Jakarta, IDN Times - Menteri Perindustrian, Agus Gumiwang Kartasasmita berupaya meningkatkan kontribusi ekspor manufaktur Indonesia, karena selama ini sektor ini mayoritas dinikmati oleh konsumis domestik dan hanya sedikit yang diekspor. Hal ini berbeda bila dibandingkan dengan negara tetangga seperti Vietnam, Thailand yang mayoritas hasil industri industrinya terserap paling banyak untuk ekspor.

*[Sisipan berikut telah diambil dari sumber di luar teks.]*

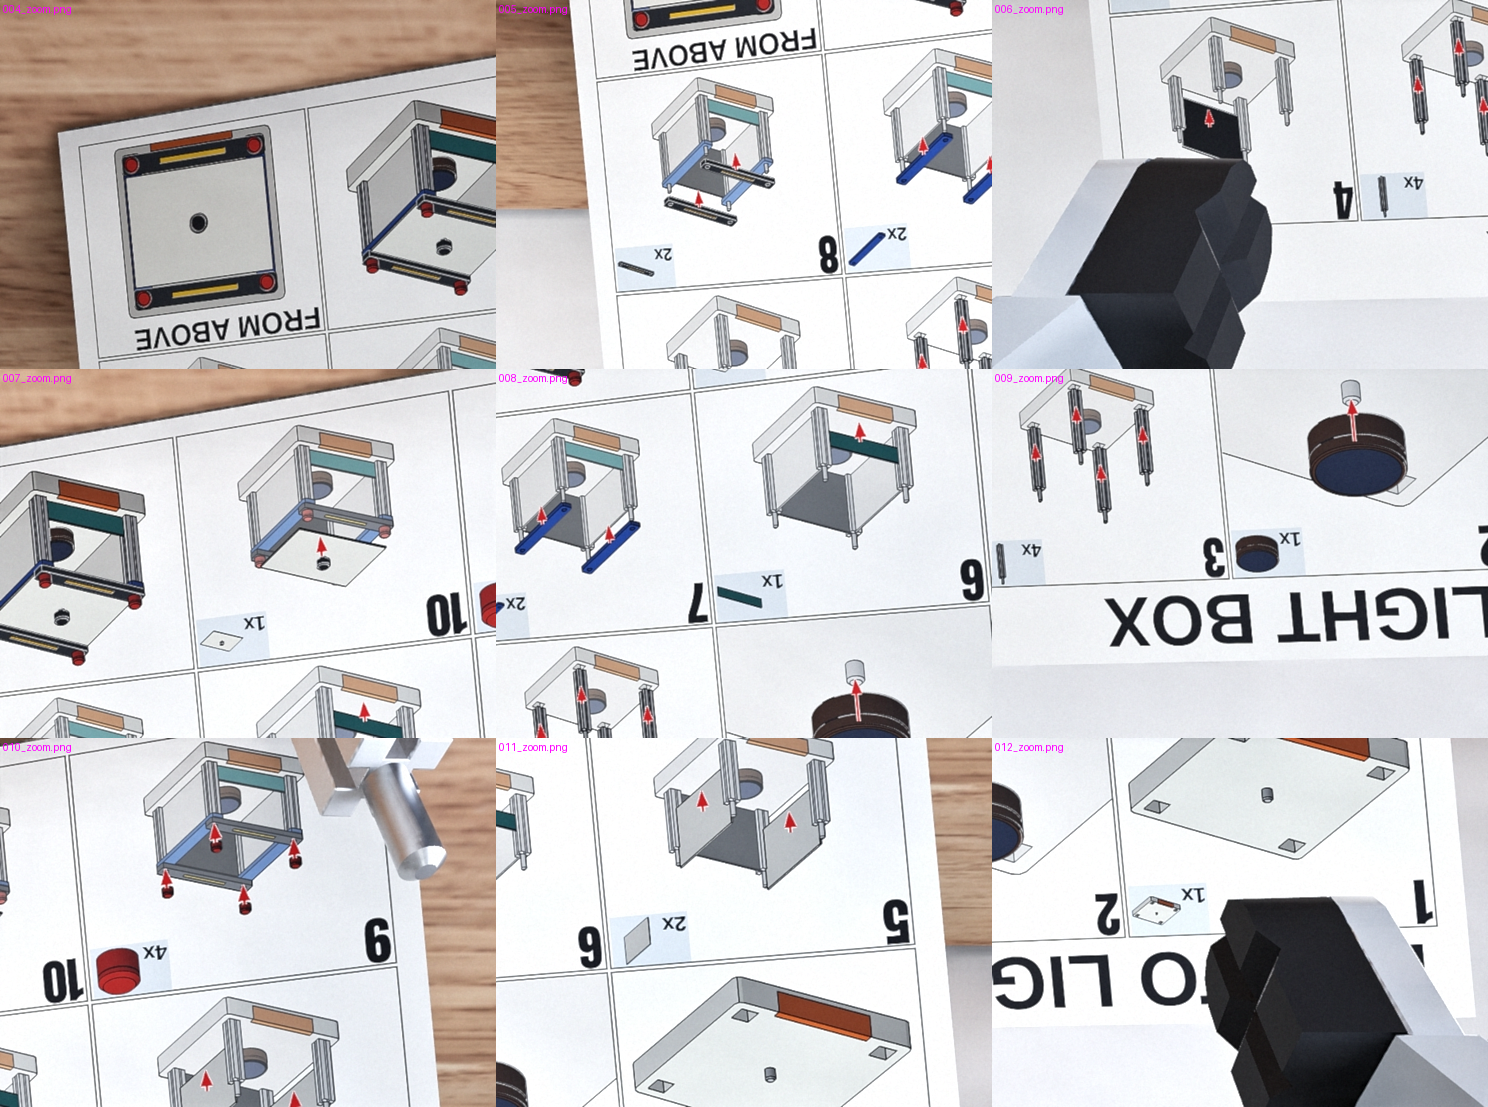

Kondisi ini yang dinilainya akan diubah dengan meningkatkan ekspor untuk menjaga daya saing sektor manufaktur. Apabila mengacu PMI Manufaktur Indonesia April 2026 turun ke zona kontraksi di angka 49,1, menandai penurunan pertama dalam sembilan bulan terakhir. Pelemahan ini dipicu tekanan biaya akibat tensi geopolitik Timur Tengah, penurunan permintaan, dan pengurangan tenaga kerja. Meski kontraksi, optimisme produksi ke depan tetap ada.
“Output manufaktur kita selama ini rata-rata hanya 20 persen yang diekspor, sementara 80 persen diserap di dalam negeri. Indonesia berbeda dengan negara-negara lain seperti Vietnam, Thailand, maupun Malaysia,” kata Agus dikutip, Rabu (6/5/2026).